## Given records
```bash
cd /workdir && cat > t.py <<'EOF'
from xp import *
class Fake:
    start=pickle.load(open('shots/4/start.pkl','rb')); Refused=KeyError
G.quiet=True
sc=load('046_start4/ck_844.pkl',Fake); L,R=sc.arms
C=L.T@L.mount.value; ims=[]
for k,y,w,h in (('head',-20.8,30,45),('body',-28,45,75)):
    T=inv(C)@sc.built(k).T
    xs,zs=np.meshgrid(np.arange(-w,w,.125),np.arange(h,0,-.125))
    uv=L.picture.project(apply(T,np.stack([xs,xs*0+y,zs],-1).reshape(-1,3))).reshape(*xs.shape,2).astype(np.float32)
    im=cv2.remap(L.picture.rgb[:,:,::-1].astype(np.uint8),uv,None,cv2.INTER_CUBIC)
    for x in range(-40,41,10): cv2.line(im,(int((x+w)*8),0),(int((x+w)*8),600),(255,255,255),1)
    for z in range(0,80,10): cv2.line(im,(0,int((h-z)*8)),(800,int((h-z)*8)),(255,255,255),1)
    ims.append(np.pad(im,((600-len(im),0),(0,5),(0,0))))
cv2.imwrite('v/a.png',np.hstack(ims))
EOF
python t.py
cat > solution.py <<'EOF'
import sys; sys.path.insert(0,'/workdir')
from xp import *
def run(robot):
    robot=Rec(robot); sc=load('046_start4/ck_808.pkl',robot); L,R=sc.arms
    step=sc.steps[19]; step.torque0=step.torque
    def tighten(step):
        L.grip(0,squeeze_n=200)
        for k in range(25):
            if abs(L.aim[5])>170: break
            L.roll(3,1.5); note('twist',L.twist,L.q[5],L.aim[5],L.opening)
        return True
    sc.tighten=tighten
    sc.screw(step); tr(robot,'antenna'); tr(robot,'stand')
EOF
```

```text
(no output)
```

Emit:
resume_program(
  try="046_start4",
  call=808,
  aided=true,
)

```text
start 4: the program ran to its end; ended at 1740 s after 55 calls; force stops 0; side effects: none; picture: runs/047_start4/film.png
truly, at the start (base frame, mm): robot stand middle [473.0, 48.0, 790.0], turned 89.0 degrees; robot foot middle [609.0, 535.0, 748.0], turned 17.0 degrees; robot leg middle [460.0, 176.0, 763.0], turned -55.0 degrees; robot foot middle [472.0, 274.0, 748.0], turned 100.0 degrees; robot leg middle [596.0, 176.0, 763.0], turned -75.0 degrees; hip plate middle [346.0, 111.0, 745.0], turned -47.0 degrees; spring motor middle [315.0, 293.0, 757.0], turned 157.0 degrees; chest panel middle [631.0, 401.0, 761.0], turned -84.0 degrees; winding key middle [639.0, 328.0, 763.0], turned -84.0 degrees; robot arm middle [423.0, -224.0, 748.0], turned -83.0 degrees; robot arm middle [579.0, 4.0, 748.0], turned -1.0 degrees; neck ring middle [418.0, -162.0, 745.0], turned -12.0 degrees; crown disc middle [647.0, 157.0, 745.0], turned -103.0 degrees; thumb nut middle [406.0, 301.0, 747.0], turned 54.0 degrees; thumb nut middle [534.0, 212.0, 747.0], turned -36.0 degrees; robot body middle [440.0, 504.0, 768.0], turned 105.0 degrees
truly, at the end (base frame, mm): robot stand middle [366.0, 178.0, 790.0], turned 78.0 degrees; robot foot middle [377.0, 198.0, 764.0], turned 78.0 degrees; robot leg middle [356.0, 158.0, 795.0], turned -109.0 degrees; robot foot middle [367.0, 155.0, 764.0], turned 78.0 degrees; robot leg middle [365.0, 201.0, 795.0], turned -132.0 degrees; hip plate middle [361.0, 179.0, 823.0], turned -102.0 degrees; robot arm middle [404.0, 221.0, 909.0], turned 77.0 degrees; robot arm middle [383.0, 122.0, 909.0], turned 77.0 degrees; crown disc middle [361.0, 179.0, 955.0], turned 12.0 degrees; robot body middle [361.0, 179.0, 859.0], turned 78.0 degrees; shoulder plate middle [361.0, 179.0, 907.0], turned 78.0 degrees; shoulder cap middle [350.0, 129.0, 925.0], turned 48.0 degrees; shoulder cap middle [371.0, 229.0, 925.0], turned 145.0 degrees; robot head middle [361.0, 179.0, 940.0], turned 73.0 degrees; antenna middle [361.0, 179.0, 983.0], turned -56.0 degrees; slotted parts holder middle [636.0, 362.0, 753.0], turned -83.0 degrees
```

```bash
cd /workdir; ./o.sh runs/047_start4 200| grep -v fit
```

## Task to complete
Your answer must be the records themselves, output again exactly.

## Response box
```bash
cd /workdir && cat > t.py <<'EOF'
from xp import *
class Fake:
    start=pickle.load(open('shots/4/start.pkl','rb')); Refused=KeyError
G.quiet=True
sc=load('046_start4/ck_844.pkl',Fake); L,R=sc.arms
C=L.T@L.mount.value; ims=[]
for k,y,w,h in (('head',-20.8,30,45),('body',-28,45,75)):
    T=inv(C)@sc.built(k).T
    xs,zs=np.meshgrid(np.arange(-w,w,.125),np.arange(h,0,-.125))
    uv=L.picture.project(apply(T,np.stack([xs,xs*0+y,zs],-1).reshape(-1,3))).reshape(*xs.shape,2).astype(np.float32)
    im=cv2.remap(L.picture.rgb[:,:,::-1].astype(np.uint8),uv,None,cv2.INTER_CUBIC)
    for x in range(-40,41,10): cv2.line(im,(int((x+w)*8),0),(int((x+w)*8),600),(255,255,255),1)
    for z in range(0,80,10): cv2.line(im,(0,int((h-z)*8)),(800,int((h-z)*8)),(255,255,255),1)
    ims.append(np.pad(im,((600-len(im),0),(0,5),(0,0))))
cv2.imwrite('v/a.png',np.hstack(ims))
EOF
python t.py
cat > solution.py <<'EOF'
import sys; sys.path.insert(0,'/workdir')
from xp import *
def run(robot):
    robot=Rec(robot); sc=load('046_start4/ck_808.pkl',robot); L,R=sc.arms
    step=sc.steps[19]; step.torque0=step.torque
    def tighten(step):
        L.grip(0,squeeze_n=200)
        for k in range(25):
            if abs(L.aim[5])>170: break
            L.roll(3,1.5); note('twist',L.twist,L.q[5],L.aim[5],L.opening)
        return True
    sc.tighten=tighten
    sc.screw(step); tr(robot,'antenna'); tr(robot,'stand')
EOF
```

```text
(no output)
```

Emit:
resume_program(
  try="046_start4",
  call=808,
  aided=true,
)

```text
start 4: the program ran to its end; ended at 1740 s after 55 calls; force stops 0; side effects: none; picture: runs/047_start4/film.png
truly, at the start (base frame, mm): robot stand middle [473.0, 48.0, 790.0], turned 89.0 degrees; robot foot middle [609.0, 535.0, 748.0], turned 17.0 degrees; robot leg middle [460.0, 176.0, 763.0], turned -55.0 degrees; robot foot middle [472.0, 274.0, 748.0], turned 100.0 degrees; robot leg middle [596.0, 176.0, 763.0], turned -75.0 degrees; hip plate middle [346.0, 111.0, 745.0], turned -47.0 degrees; spring motor middle [315.0, 293.0, 757.0], turned 157.0 degrees; chest panel middle [631.0, 401.0, 761.0], turned -84.0 degrees; winding key middle [639.0, 328.0, 763.0], turned -84.0 degrees; robot arm middle [423.0, -224.0, 748.0], turned -83.0 degrees; robot arm middle [579.0, 4.0, 748.0], turned -1.0 degrees; neck ring middle [418.0, -162.0, 745.0], turned -12.0 degrees; crown disc middle [647.0, 157.0, 745.0], turned -103.0 degrees; thumb nut middle [406.0, 301.0, 747.0], turned 54.0 degrees; thumb nut middle [534.0, 212.0, 747.0], turned -36.0 degrees; robot body middle [440.0, 504.0, 768.0], turned 105.0 degrees
truly, at the end (base frame, mm): robot stand middle [366.0, 178.0, 790.0], turned 78.0 degrees; robot foot middle [377.0, 198.0, 764.0], turned 78.0 degrees; robot leg middle [356.0, 158.0, 795.0], turned -109.0 degrees; robot foot middle [367.0, 155.0, 764.0], turned 78.0 degrees; robot leg middle [365.0, 201.0, 795.0], turned -132.0 degrees; hip plate middle [361.0, 179.0, 823.0], turned -102.0 degrees; robot arm middle [404.0, 221.0, 909.0], turned 77.0 degrees; robot arm middle [383.0, 122.0, 909.0], turned 77.0 degrees; crown disc middle [361.0, 179.0, 955.0], turned 12.0 degrees; robot body middle [361.0, 179.0, 859.0], turned 78.0 degrees; shoulder plate middle [361.0, 179.0, 907.0], turned 78.0 degrees; shoulder cap middle [350.0, 129.0, 925.0], turned 48.0 degrees; shoulder cap middle [371.0, 229.0, 925.0], turned 145.0 degrees; robot head middle [361.0, 179.0, 940.0], turned 73.0 degrees; antenna middle [361.0, 179.0, 983.0], turned -56.0 degrees; slotted parts holder middle [636.0, 362.0, 753.0], turned -83.0 degrees
```

```bash
cd /workdir; ./o.sh runs/047_start4 200| grep -v fit
```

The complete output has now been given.